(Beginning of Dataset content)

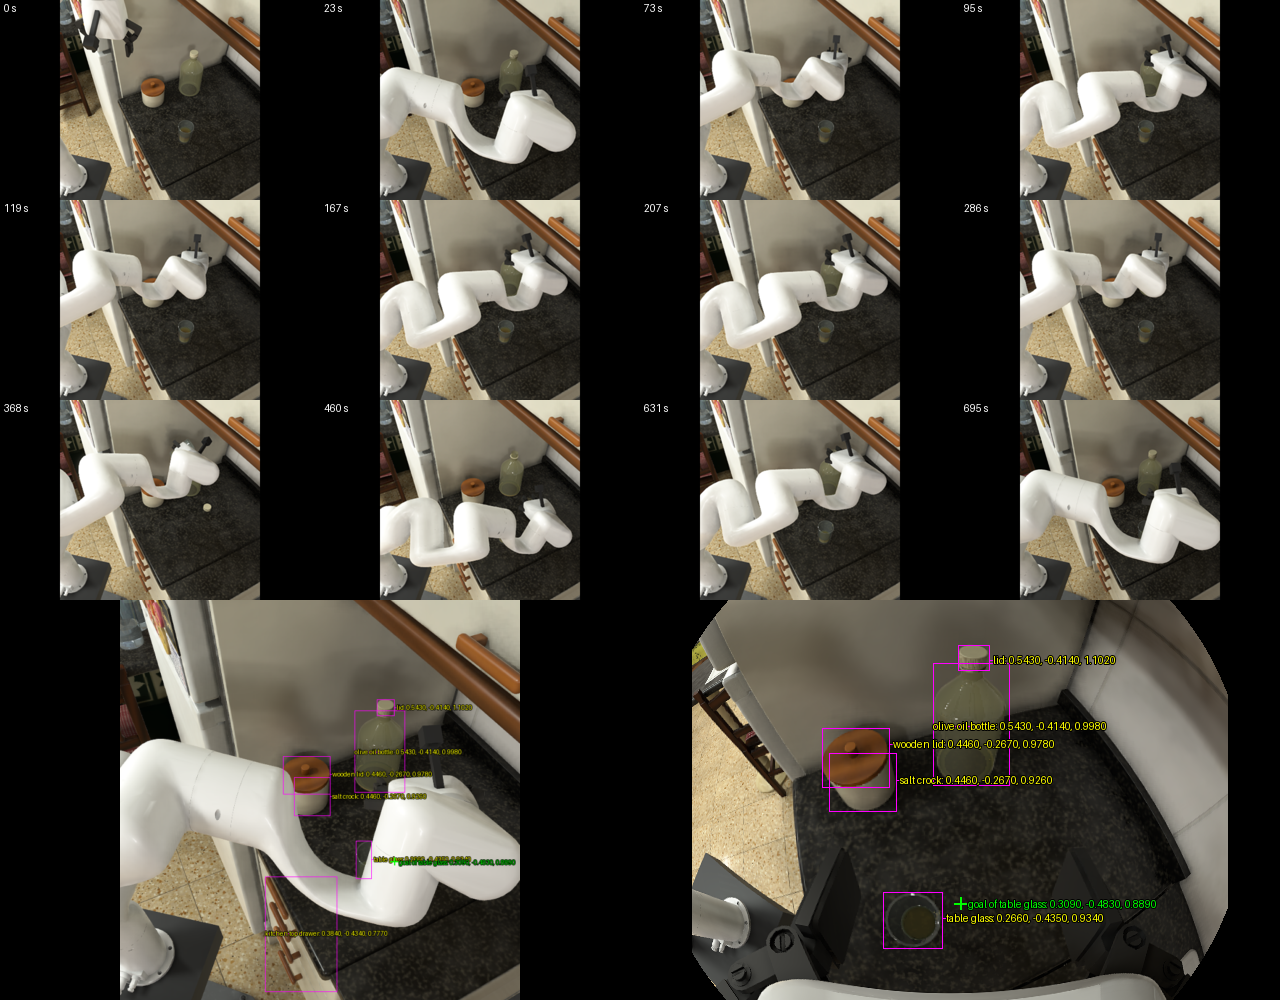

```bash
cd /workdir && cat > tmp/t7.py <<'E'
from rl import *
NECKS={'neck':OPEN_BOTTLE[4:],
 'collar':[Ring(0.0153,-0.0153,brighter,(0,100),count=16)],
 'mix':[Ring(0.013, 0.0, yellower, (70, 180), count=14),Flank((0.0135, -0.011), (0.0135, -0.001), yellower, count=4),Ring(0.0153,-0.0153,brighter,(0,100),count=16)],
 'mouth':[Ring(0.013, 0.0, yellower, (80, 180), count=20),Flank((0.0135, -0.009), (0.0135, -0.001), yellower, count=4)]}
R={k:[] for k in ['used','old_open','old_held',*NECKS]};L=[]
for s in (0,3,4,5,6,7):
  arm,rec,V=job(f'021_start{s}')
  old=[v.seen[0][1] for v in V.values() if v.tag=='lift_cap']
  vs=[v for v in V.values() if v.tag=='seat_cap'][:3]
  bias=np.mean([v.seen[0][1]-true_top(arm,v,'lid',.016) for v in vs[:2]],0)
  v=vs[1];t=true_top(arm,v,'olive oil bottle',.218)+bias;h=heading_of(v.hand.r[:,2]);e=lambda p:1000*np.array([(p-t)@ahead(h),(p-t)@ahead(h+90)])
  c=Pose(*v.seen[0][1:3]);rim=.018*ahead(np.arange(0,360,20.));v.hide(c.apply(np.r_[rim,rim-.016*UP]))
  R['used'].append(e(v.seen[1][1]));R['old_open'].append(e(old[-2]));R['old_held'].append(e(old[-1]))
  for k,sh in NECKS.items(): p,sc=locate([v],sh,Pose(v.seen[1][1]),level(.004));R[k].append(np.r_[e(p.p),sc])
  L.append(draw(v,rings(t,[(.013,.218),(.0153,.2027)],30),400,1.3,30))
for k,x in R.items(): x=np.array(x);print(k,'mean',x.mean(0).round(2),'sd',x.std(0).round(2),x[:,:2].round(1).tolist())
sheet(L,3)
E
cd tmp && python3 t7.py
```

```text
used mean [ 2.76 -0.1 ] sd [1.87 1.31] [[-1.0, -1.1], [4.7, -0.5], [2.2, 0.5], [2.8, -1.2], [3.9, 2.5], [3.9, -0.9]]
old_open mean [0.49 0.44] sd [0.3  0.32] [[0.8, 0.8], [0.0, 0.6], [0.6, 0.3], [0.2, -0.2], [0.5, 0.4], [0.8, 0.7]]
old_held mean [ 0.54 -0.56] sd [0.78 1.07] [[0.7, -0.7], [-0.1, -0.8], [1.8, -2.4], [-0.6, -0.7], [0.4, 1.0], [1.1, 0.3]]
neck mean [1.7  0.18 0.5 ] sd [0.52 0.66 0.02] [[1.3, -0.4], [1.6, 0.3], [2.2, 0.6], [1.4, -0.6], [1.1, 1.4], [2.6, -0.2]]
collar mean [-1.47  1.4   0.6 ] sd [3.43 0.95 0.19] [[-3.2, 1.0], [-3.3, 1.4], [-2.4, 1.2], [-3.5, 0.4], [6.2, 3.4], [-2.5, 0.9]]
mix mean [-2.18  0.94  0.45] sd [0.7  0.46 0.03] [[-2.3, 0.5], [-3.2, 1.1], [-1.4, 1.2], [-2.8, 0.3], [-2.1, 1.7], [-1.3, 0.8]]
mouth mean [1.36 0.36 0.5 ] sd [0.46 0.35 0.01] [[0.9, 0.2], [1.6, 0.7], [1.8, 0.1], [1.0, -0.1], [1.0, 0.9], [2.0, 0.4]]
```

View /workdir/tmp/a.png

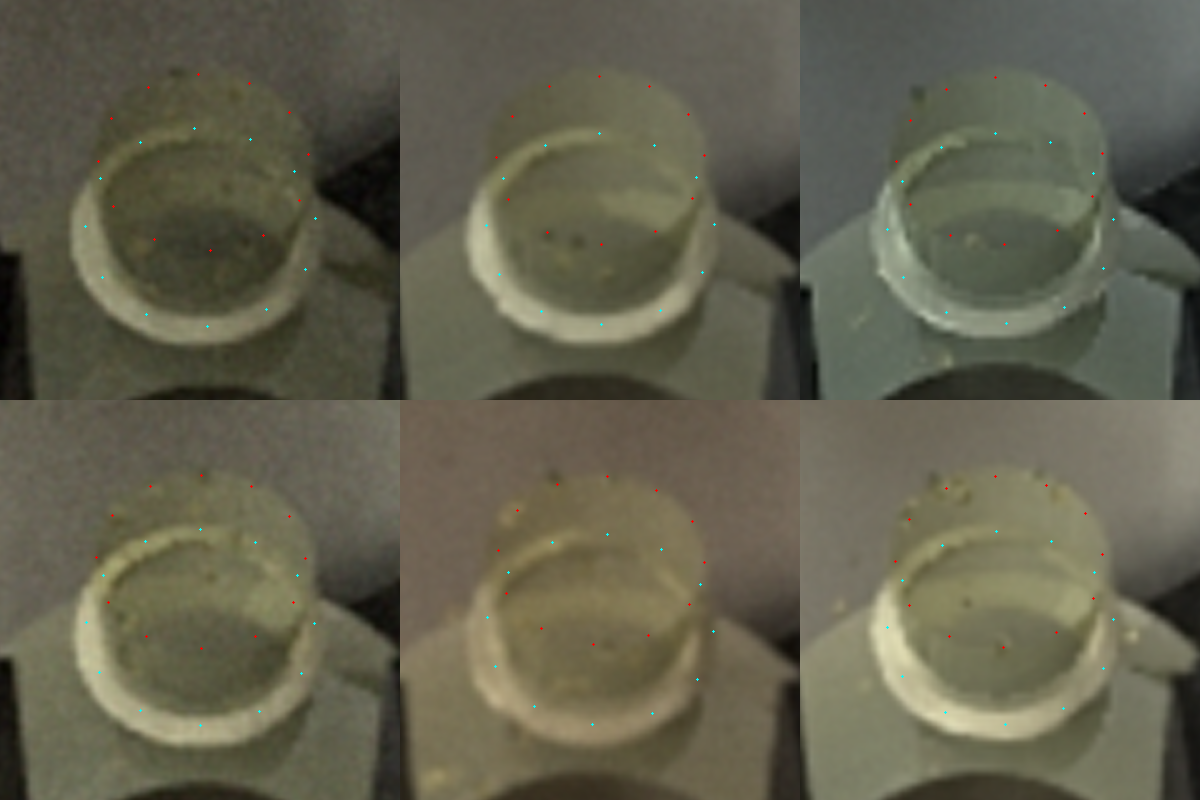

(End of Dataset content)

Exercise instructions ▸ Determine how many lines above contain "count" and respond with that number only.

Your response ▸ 3